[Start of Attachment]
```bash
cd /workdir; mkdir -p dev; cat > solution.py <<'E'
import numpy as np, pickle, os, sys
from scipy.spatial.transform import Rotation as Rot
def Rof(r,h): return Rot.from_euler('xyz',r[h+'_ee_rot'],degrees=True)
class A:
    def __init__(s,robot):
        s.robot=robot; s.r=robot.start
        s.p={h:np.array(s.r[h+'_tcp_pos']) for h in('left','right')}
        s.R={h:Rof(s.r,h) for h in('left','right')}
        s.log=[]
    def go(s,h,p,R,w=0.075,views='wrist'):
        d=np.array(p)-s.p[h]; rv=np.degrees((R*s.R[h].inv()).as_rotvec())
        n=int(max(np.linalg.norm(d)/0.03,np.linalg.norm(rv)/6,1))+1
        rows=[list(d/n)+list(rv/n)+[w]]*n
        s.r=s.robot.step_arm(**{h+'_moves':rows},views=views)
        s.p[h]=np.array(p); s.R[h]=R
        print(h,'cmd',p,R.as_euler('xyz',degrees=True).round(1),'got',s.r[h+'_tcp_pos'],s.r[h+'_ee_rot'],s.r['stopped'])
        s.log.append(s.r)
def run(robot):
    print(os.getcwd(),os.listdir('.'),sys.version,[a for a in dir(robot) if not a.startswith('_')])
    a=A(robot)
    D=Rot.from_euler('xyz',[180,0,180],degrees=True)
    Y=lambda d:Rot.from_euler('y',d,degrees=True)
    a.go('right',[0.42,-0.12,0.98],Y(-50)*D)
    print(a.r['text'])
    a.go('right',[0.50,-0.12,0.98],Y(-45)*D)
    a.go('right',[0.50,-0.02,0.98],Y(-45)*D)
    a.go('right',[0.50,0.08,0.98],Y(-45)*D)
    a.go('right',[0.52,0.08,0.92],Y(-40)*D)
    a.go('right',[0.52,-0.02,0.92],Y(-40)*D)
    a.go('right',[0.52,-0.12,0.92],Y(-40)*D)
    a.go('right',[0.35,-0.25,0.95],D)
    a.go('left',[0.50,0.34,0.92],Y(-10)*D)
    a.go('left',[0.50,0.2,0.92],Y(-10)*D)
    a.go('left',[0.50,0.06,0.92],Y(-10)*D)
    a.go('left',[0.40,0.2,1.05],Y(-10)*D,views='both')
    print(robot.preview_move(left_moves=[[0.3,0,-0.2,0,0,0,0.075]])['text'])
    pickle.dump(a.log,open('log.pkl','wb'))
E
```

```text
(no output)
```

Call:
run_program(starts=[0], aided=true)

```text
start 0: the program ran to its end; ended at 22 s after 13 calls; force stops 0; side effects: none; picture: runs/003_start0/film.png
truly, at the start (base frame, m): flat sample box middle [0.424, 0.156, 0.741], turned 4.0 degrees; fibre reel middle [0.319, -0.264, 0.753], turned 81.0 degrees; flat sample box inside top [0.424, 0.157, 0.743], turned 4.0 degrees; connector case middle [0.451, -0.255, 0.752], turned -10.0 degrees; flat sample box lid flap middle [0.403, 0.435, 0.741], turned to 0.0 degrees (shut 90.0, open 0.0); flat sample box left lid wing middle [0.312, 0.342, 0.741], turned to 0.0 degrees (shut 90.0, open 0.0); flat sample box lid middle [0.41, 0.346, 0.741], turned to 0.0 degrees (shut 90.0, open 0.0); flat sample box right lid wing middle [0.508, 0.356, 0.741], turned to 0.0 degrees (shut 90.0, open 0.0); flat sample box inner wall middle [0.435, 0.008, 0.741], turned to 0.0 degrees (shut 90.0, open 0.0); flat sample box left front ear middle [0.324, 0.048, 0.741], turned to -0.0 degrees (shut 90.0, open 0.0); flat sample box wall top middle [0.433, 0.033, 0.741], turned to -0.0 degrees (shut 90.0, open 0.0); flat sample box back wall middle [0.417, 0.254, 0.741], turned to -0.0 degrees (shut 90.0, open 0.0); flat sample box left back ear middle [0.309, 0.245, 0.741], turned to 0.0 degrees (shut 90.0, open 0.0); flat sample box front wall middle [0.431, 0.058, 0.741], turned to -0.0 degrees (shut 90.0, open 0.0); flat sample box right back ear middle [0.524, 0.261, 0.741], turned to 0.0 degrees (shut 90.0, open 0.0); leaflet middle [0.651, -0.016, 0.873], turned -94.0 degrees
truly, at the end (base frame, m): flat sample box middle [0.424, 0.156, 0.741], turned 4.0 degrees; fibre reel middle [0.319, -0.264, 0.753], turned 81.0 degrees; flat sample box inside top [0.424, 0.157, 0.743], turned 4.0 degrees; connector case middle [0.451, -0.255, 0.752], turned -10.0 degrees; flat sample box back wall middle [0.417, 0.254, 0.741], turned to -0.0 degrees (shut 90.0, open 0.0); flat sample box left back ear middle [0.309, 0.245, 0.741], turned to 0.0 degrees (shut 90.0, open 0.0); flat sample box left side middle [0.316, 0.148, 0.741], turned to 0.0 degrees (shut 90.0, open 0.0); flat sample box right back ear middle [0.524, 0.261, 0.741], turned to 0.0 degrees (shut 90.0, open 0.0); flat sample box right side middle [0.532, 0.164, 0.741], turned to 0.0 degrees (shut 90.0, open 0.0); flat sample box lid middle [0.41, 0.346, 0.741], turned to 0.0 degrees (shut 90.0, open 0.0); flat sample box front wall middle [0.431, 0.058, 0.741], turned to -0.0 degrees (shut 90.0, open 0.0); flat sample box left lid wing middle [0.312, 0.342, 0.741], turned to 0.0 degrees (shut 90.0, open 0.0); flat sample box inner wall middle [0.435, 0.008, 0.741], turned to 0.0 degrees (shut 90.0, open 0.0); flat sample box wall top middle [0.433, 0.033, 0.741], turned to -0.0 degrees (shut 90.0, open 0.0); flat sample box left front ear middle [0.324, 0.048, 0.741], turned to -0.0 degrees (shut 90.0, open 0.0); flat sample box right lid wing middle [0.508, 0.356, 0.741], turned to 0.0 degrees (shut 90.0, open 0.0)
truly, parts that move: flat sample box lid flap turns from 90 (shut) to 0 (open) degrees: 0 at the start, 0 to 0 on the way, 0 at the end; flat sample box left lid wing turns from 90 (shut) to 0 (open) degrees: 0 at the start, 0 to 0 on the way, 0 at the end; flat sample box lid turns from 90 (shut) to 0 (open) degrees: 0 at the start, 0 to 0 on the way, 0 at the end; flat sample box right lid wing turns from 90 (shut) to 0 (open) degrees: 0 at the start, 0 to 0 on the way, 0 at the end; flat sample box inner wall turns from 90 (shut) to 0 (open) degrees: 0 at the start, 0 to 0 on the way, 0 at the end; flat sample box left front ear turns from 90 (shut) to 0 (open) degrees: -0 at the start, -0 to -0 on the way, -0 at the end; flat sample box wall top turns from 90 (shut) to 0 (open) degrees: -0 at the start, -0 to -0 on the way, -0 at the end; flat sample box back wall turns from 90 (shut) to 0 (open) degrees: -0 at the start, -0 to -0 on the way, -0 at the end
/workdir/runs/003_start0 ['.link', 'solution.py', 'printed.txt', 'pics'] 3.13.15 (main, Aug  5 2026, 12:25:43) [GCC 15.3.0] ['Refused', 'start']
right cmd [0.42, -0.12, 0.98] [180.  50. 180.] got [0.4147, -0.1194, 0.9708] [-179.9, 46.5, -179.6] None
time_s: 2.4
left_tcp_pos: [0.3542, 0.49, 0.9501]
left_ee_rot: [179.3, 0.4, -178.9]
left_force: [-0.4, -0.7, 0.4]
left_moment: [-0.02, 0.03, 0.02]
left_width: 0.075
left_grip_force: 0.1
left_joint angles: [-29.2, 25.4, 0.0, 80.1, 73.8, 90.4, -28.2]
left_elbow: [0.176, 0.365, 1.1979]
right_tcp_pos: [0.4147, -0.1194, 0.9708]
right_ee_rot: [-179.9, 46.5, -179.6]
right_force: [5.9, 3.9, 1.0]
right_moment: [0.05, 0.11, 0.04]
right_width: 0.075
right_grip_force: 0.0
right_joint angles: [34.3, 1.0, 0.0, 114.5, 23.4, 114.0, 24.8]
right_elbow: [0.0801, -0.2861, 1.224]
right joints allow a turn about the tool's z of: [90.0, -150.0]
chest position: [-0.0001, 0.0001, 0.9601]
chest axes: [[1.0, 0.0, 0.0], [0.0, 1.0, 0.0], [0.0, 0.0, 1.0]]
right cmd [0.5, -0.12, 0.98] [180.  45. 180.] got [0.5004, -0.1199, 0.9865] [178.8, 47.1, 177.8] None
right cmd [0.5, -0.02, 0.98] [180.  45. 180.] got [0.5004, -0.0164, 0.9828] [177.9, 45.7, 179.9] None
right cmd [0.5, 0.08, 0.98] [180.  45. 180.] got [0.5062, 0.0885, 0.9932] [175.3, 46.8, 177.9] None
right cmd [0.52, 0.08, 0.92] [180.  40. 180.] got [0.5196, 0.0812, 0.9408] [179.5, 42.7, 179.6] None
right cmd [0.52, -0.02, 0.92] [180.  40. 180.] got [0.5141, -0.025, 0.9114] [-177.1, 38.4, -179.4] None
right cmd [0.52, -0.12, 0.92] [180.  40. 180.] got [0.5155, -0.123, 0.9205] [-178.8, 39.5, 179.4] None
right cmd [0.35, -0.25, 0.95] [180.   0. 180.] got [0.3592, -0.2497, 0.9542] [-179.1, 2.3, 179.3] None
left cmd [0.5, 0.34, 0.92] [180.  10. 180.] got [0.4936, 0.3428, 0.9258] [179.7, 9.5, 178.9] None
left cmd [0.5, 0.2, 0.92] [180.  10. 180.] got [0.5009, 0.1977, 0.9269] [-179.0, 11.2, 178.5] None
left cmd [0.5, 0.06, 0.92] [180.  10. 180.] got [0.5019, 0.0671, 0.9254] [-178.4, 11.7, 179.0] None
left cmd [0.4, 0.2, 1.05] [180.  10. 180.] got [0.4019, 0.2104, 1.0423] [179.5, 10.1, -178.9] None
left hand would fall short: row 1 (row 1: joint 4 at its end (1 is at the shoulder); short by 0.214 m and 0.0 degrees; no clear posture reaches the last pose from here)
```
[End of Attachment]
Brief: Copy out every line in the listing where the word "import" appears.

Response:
import numpy as np, pickle, os, sys
from scipy.spatial.transform import Rotation as Rot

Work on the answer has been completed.